Aired August 20, 2021 - 07:00   ET

THIS IS A RUSH TRANSCRIPT. THIS COPY MAY NOT BE IN ITS FINAL FORM AND MAY BE UPDATED.


[07:00:00]

CLARSSIA WARD, CNN CHIEF INTERNATIONAL CORRESPONDENT: And, listen, everyone is doing their best to stream this process, but you have to remember there's a huge amount of people, thousands and thousands and thousands, if not, tens of thousands, there are multiple gates and entrances, you have the Americans, you have the Brits, you the Italians, you have the French, you have the Hungarians. I mean, we have seen pretty much every nationality you can conceive of who has had a presence here in Afghanistan.

So you have a lot of -- and you have the State Department, and you have the Marines, and you have Special Forces, and it is very hectic and very difficult. You know, you see people looking for vehicles, traffic jams building up inside the base, people trying to squeeze around blast walls. There just isn't a coherent mechanism yet in place to process these people. You know, even something simple like tents, please, get these people some tents, okay? I'm okay. But the women with their babies, they can't be standing out in the 95-degree sun for eight hours, they just can't. They're getting water. They're handing out MREs, military meals ready to eat and they're doing the best they can, but it is still a really, really, really tough situation here.

JOHN AVLON, CNN NEW DAY: Clarissa, it's John. You know, first of all, it is extraordinary to see you in the airport. And we see the efforts to kind of corral this chaos, but given the still humanitarian disaster and desperation you are seeing, where is the failure occurring? Is it a lack of resources? Is it a lack of leadership? What needs to be done to bring some more order to this chaos and pain around you?

WARD: I mean, look, afterwards, there will be a time to sort of do a proper revision of what happened and what went wrong and what could have been different. And, clearly, there was not enough preparation in place. Clearly, people should have been evacuated or that process should have begun many months ago, okay? That goes without saying.

I think the main issue right now is that front gate. I mean, we were driving around the airport every single gate now. At 5:00 in the morning, as hundreds of people just clambering, waiting for maybe a soldier to open the door for two minutes and then they just start shoving themselves into that space.

So, what's happening as we understand it, is that the U.S. and the Taliban are starting to engage and work together. And that's what needs to happen because the two sides are the ones who will ultimately be the ones to try to resolve this bottleneck and to try to come up with a better mechanism for processing these people. For example, how about different lines for different people? Do you have a SIV, do you a green card, are you a U.S. national? Have you partially completed your paperwork? You need to have multiple sort of lines or processing areas at the same time.
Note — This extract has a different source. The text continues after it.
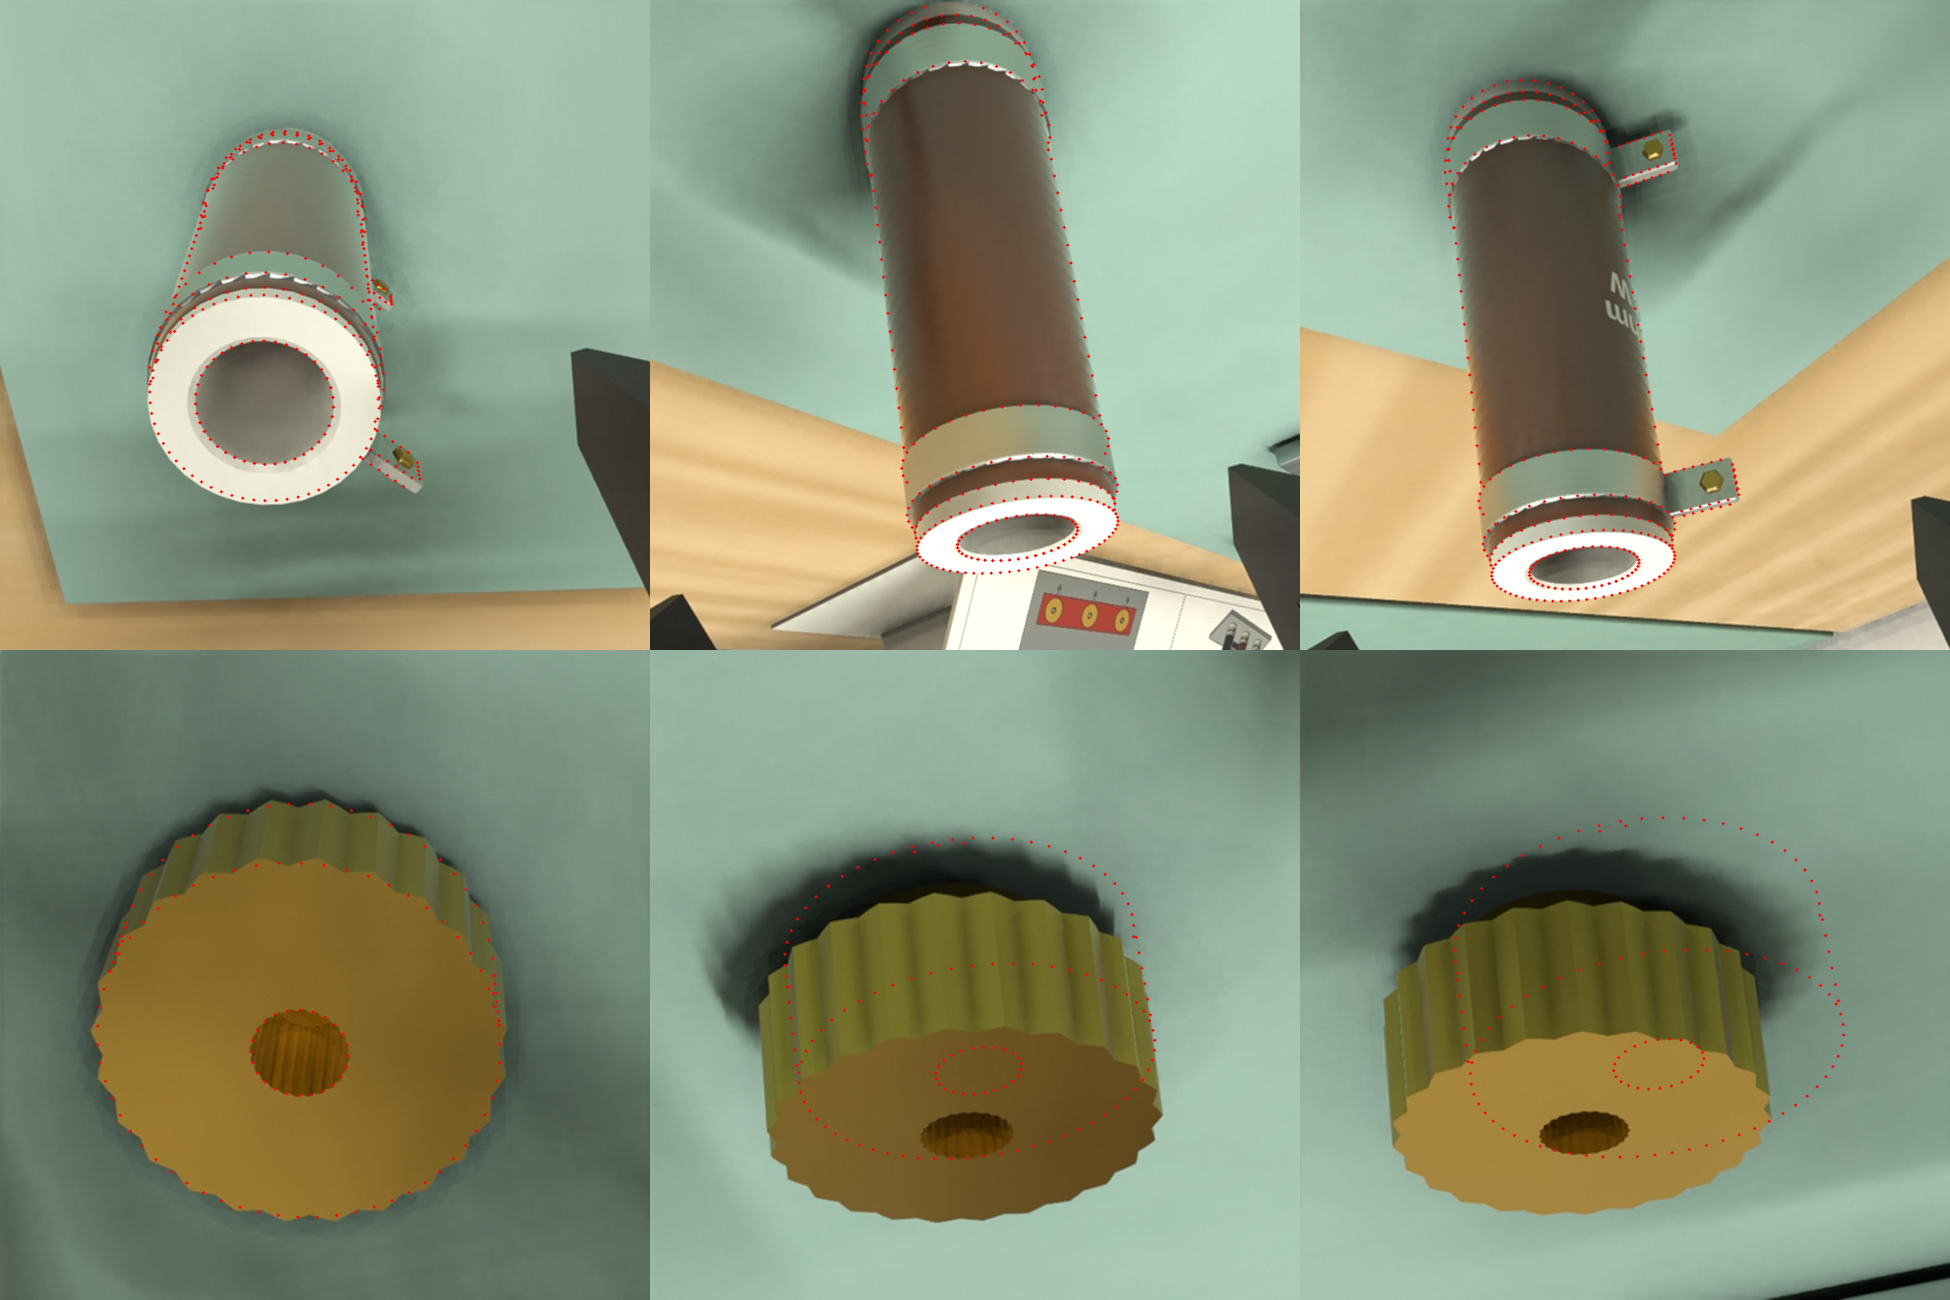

Look, that's easy for me to say, right? I just arrived here and, you know, it's all well and good being an armchair critic. I understand how difficult it is and how hard everyone is working. But, still, more needs to be done. More needs to be done to help these poor people.

BRIANNA KEILAR, CNN NEW DAY: You know, there's actually to that point, Clarissa, it's very interesting because you're talking about more organization getting people to go certain places. There is domestically in the U.S. a giant army of people who are in touch with Afghans on the ground. Those people, probably some of whom we're seeing in the pictures outside of the gates of the airport, you know, there is a way to at least communicate even in an ad hoc way with some people at the airport in a way that could help. But I don't know that we're seeing any sort of marshalling of that, any coordination of that.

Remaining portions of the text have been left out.